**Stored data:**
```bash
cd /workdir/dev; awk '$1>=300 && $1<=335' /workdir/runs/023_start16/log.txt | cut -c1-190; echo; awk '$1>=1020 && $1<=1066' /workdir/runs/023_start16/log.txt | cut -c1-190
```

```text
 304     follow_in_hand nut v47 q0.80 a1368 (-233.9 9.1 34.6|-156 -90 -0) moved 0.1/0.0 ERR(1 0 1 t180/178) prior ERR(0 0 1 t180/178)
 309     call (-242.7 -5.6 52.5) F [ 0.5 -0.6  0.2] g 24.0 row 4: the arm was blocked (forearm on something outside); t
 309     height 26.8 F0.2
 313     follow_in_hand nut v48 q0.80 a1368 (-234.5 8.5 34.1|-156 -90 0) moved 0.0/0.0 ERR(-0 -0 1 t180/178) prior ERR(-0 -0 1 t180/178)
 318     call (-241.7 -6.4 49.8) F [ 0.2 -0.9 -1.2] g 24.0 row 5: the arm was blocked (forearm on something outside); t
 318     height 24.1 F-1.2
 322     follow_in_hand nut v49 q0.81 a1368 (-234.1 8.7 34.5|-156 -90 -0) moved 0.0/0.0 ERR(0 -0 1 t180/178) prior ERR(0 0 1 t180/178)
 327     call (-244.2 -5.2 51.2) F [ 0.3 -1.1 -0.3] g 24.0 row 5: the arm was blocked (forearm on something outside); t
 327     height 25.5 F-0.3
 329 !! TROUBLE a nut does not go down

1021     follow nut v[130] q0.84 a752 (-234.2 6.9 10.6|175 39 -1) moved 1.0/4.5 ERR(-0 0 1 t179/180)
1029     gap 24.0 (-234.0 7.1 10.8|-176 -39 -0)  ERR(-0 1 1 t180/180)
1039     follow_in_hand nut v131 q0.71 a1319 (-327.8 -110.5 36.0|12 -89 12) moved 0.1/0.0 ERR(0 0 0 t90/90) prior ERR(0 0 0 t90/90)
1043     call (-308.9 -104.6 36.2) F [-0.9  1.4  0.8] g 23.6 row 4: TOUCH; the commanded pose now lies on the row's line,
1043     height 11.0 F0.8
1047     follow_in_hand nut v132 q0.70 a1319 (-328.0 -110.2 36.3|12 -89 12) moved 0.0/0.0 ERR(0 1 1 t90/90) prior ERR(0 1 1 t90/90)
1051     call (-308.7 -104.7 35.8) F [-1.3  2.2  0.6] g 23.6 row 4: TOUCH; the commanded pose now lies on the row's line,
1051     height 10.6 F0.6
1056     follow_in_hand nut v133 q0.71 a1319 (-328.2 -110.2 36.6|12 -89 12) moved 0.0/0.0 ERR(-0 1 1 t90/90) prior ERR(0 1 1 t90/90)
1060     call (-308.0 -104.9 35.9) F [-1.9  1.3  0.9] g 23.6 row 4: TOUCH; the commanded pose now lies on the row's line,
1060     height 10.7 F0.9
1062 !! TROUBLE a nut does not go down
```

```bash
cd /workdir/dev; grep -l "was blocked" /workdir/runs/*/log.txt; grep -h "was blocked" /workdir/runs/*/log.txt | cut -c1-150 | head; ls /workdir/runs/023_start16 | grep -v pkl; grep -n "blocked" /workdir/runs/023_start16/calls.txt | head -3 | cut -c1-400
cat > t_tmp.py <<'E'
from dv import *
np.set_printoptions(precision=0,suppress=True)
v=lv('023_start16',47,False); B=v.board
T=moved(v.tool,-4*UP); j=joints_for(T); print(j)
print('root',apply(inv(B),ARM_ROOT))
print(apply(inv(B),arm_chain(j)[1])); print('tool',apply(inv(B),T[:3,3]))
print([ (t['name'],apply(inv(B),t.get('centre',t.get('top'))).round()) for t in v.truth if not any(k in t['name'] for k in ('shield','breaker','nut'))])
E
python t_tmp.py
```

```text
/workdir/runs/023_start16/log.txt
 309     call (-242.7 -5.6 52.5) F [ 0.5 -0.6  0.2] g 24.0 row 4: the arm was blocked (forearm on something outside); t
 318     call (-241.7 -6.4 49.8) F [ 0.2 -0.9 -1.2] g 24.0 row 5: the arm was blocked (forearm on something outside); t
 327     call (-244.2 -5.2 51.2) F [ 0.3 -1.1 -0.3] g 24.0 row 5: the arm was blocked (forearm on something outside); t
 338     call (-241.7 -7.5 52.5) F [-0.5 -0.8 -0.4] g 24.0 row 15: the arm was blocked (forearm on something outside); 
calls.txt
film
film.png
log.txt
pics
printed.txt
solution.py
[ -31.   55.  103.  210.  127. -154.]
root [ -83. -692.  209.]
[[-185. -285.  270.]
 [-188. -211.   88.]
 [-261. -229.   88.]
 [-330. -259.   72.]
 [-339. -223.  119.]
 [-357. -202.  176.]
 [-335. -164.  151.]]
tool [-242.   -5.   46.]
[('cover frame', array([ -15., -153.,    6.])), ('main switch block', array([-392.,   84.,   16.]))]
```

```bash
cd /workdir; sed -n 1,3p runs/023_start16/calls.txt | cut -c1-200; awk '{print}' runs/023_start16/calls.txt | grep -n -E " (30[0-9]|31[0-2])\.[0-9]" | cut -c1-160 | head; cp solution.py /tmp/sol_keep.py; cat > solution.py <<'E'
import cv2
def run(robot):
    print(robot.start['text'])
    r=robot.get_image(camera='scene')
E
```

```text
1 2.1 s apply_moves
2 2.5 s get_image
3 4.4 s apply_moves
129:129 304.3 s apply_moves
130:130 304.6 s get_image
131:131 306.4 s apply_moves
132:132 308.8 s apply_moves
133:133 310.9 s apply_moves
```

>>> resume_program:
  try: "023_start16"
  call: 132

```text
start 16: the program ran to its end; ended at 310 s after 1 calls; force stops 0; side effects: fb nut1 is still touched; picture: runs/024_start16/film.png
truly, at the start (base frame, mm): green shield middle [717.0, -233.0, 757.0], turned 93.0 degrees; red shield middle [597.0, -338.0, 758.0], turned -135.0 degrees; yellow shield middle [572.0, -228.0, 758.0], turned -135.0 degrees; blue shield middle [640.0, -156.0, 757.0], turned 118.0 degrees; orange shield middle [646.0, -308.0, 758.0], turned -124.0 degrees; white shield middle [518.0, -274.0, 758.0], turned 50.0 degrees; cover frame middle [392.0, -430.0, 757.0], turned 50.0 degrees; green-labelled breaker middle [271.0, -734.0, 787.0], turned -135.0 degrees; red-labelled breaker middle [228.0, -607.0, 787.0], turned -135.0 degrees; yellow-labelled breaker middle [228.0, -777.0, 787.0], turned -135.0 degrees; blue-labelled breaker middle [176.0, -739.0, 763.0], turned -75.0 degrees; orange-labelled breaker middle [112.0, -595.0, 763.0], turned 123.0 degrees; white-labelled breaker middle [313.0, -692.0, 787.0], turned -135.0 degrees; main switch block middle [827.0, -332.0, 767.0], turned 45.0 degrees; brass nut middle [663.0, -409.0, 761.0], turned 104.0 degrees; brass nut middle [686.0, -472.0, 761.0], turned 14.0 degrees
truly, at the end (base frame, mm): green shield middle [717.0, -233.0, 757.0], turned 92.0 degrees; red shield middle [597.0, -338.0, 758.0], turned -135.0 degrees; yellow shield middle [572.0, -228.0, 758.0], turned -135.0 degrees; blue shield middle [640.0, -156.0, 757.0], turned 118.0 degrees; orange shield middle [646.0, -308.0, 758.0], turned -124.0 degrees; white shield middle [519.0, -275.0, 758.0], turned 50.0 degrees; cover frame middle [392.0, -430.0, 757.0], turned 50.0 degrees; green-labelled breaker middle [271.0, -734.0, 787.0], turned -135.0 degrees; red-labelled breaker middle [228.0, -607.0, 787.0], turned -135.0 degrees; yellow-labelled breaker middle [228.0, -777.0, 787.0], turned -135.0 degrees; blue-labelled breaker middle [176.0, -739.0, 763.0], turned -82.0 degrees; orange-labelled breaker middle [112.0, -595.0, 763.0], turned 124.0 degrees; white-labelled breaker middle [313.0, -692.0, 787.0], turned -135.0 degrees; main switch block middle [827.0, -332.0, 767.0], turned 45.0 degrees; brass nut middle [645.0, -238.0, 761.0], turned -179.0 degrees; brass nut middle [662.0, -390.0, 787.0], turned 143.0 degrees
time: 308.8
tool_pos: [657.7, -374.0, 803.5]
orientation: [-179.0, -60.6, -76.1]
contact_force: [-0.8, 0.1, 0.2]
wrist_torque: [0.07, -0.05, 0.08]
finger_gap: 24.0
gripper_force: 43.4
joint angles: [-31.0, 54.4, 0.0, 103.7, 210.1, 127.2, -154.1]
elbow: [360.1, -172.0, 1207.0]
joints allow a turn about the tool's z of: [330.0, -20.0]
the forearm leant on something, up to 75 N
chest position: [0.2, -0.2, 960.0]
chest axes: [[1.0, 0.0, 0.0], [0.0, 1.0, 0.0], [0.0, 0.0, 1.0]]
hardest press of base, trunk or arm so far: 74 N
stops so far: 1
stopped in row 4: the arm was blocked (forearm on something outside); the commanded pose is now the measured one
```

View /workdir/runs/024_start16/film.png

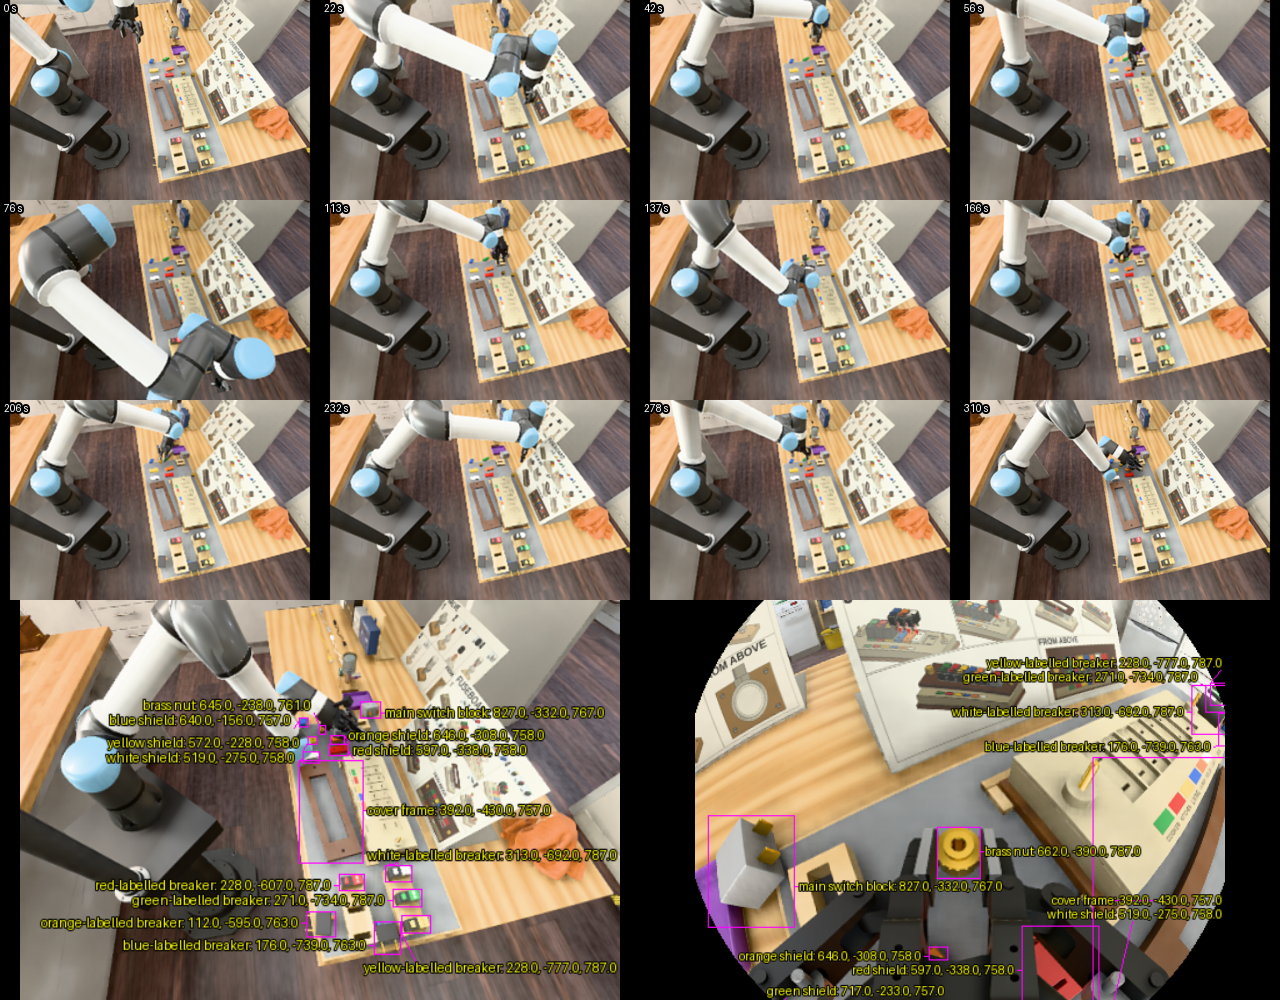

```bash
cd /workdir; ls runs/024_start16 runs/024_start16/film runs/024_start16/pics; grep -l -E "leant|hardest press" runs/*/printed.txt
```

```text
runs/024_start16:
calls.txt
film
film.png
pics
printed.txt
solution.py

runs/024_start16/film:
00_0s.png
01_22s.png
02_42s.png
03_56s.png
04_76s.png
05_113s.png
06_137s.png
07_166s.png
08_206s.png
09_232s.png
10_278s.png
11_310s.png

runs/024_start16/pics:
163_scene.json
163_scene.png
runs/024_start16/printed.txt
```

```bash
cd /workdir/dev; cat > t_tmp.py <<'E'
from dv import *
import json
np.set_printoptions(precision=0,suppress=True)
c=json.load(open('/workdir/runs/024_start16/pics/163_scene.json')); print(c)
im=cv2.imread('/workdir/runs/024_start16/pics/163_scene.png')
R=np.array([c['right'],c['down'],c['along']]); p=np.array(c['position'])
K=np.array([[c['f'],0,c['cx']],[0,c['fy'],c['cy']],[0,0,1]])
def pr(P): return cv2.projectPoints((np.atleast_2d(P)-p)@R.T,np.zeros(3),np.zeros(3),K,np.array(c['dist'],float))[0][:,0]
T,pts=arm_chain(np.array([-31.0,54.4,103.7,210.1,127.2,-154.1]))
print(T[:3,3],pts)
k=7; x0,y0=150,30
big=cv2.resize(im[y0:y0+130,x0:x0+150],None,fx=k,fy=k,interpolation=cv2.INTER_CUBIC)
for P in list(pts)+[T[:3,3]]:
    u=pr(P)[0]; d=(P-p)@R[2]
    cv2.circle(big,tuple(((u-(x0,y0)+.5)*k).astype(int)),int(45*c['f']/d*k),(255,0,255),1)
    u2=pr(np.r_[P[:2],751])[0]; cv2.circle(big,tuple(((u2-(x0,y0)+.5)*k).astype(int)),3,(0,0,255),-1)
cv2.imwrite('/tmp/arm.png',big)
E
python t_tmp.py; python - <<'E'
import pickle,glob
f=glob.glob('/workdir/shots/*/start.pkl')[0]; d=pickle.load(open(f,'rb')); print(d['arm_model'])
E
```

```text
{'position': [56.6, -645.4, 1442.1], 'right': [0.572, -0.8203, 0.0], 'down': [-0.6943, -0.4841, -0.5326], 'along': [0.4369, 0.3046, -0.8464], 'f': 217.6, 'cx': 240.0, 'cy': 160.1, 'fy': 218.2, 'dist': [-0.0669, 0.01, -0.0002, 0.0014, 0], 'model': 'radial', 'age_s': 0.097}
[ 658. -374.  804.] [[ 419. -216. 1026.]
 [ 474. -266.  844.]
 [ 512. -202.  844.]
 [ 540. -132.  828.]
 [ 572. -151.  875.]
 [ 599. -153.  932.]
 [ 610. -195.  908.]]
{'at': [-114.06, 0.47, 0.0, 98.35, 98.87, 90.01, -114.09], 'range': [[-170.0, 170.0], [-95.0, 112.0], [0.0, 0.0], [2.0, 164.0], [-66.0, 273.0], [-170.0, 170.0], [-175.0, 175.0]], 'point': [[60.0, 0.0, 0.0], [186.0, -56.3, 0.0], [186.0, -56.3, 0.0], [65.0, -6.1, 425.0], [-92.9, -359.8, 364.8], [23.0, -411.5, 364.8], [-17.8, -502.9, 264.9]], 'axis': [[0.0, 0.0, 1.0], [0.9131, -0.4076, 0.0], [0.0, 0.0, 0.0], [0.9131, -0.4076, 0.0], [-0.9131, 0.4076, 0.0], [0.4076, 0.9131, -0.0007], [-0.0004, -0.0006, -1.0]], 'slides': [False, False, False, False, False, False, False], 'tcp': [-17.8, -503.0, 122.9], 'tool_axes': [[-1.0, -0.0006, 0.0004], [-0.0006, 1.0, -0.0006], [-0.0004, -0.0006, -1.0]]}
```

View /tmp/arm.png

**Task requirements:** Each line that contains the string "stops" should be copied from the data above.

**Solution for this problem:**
start 16: the program ran to its end; ended at 310 s after 1 calls; force stops 0; side effects: fb nut1 is still touched; picture: runs/024_start16/film.png
stops so far: 1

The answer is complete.